LPH: Aliran Positivisme Hukum


Positivisme hukum dalam definisinya dimaknai sebagai norma-norma positif dalam sistem perundang-undangan. Dari segi ontologinya, pemaknaan demikiran mencerminkan penggabungan antara idealisme dan materialisme sebagaimana telah saya posting beberapa waktu lalu.
Hukum adalah kehendak penguasa bukanlah omong kosong semata sehingga hal tersebut kemudian ditentang oleh Kelsen dalam teorinya yaitu hukum murni dimana hukum itu harus bersih dari  berbagai pengaruh baiki itu agama, budaya, politik dan lain sebagainya . Hukum merupakan sekumpulan norma yang terssusun secara sistematis dan menjadi rumusan yang bermaksa, karena ia menjadi sumber kegiatan penemuan hukum oleh para pengemban hukum. Muatan rumusan yang bermaksa tersebut, didapat dengan melakukan pendekatan idealisme dan materialisme dan diolah dengan aspek epistemologis rasionalisme.
Berbeda dengan aliran hukum kodrat yang sibuk mempermasalahkan validasi hukum buatan manusia. Dalam positivisme hukum, aktivitas yang dilakukan justru diturunkan kepada permasalahan yang lebih konkret. Masalah validasi tetap diperhatikan, namun tetapi standar regulasi yang dijadikan acuan ialah norma-norma hukum. Logikanya, norma hukum hanya mungkin diuji dengan norma hukum pula, bukan dengan norma non-hukum. Singkatnya, jika aliran hukum kodrat memiliki kekuatan argument pada wacana validasi hukum buatan manusia, maka kekuatan argument positivisme hukum terletak pada penerapan struktur norma positif ke dalam kasus-kasus konkret.

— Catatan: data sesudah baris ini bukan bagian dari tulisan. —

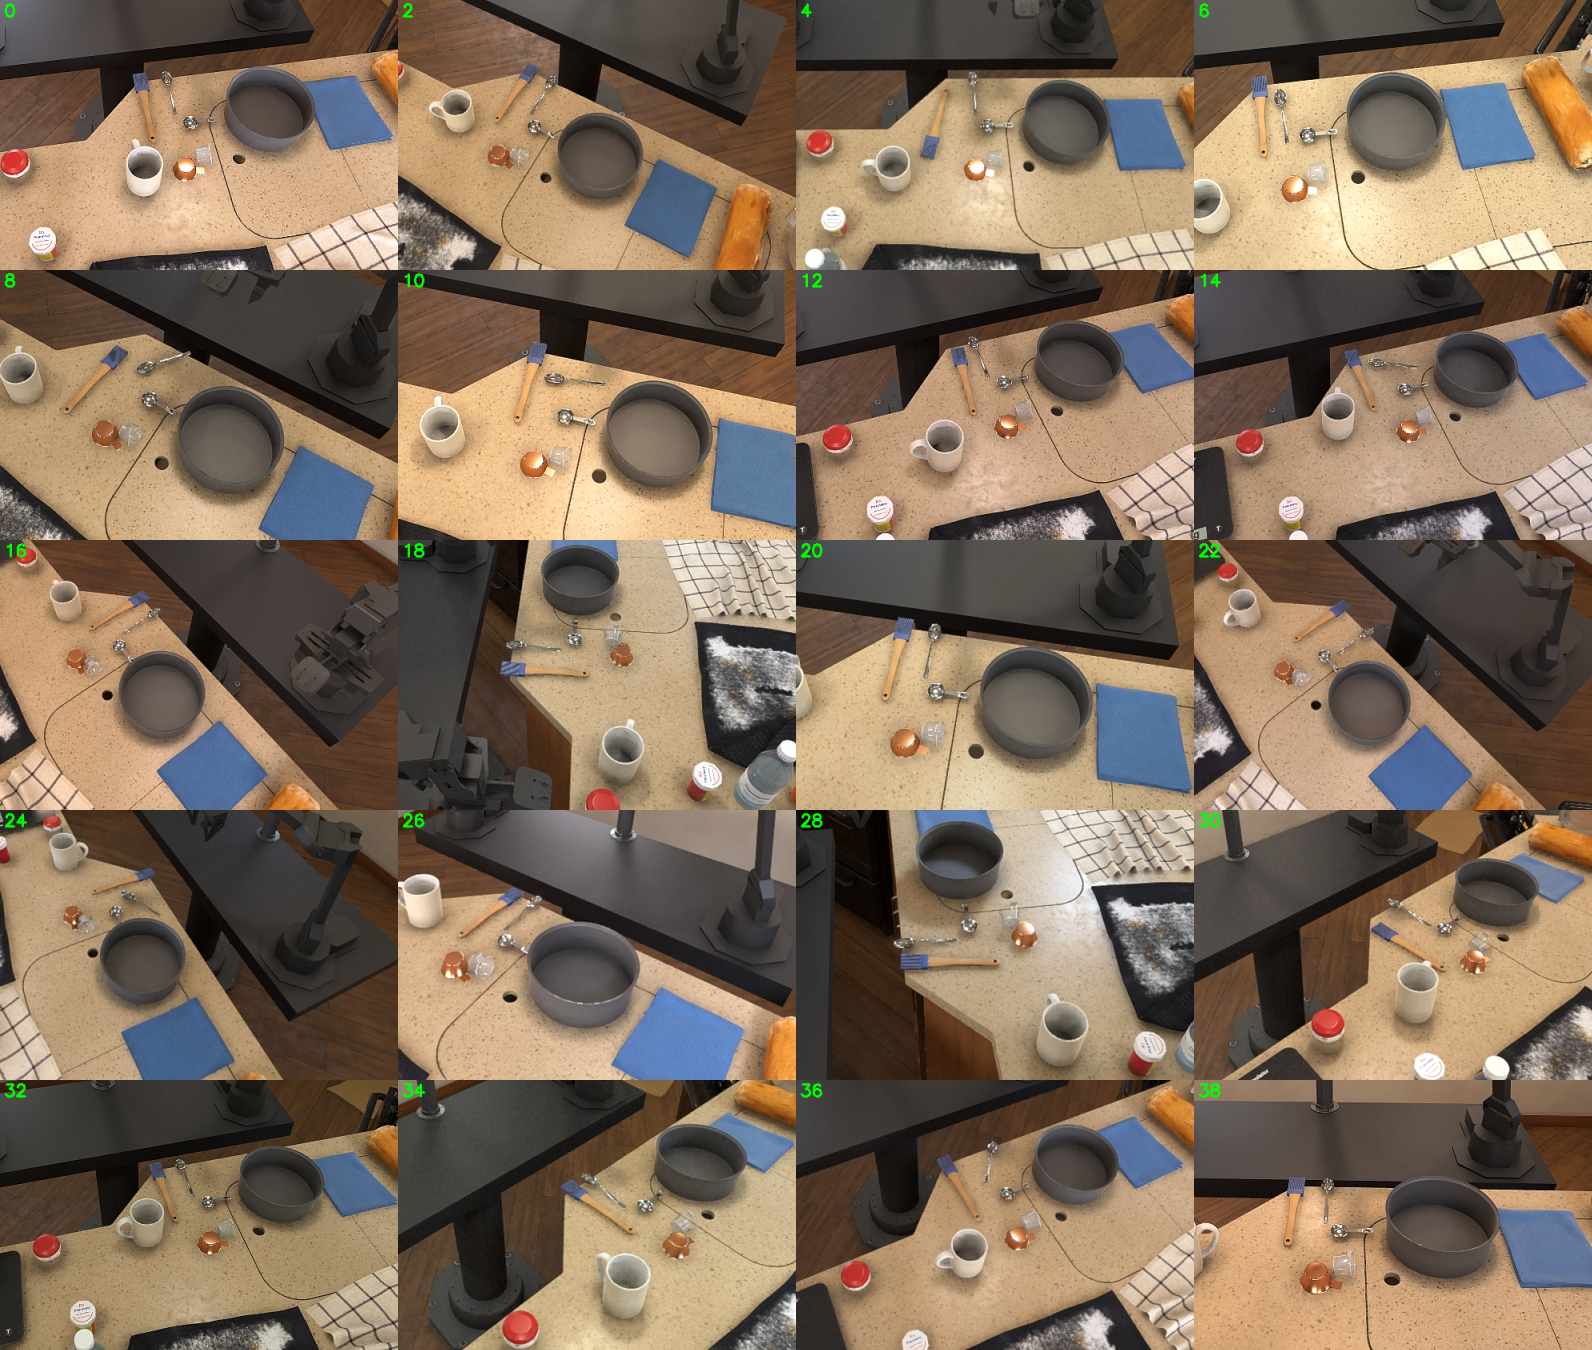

Positivisme hukum sendiri pernah menjawab pertanyaan mengenai tata cara memvalidasi hukum positif. Hans Kelsen dinilai telah berhasil dengan membuat sistem hirarki dari norma-norma positif dengan teori Grundnorm yang kemudian konsep tersebut diambil alih oleh muridnya, yaitu Hans Nawiasky dengan teori Staatsfundamentalnorm. Kemudian masalah timbul ketika mereka memperkenalkan mengenai norma dasar yang sifatnya abstrak yang merupakan lahan penelitian aliran hukum kodrat,masalah tersebut terlihat dalam sistem hierarki yang dibuat bertingkat-tingkat dan sampailah kepada puncaknya yaitu norma dasar yang menhakibatkan norma dasar tersebut berada pada tingkat abstraksi tertinggi yang bermain di wilayah antar hukum dan moral.
Namun, karena positivisme hukum dengan tegas berusaha menghilangkan unsur-unsur abstrak yang akan berujung pada aliran hukum kodrat lagi, maka positivisme hukum menghilangkan persyaratan koneksitas antara hukum dan moral. Hal ini mengakibatkan ranah aksiologis aliran ini hanya terbatas pada pencapaian kepastian hukum. Kepastian hukum ini selanjutnya diambil dari sumber formal hukum. Asas legalitas sebagaimana berbunyi “nullum delictum nulla poena sine previa legi ponelli” merupakan roh dari upaya pengejaran kepastian hukum tersebut.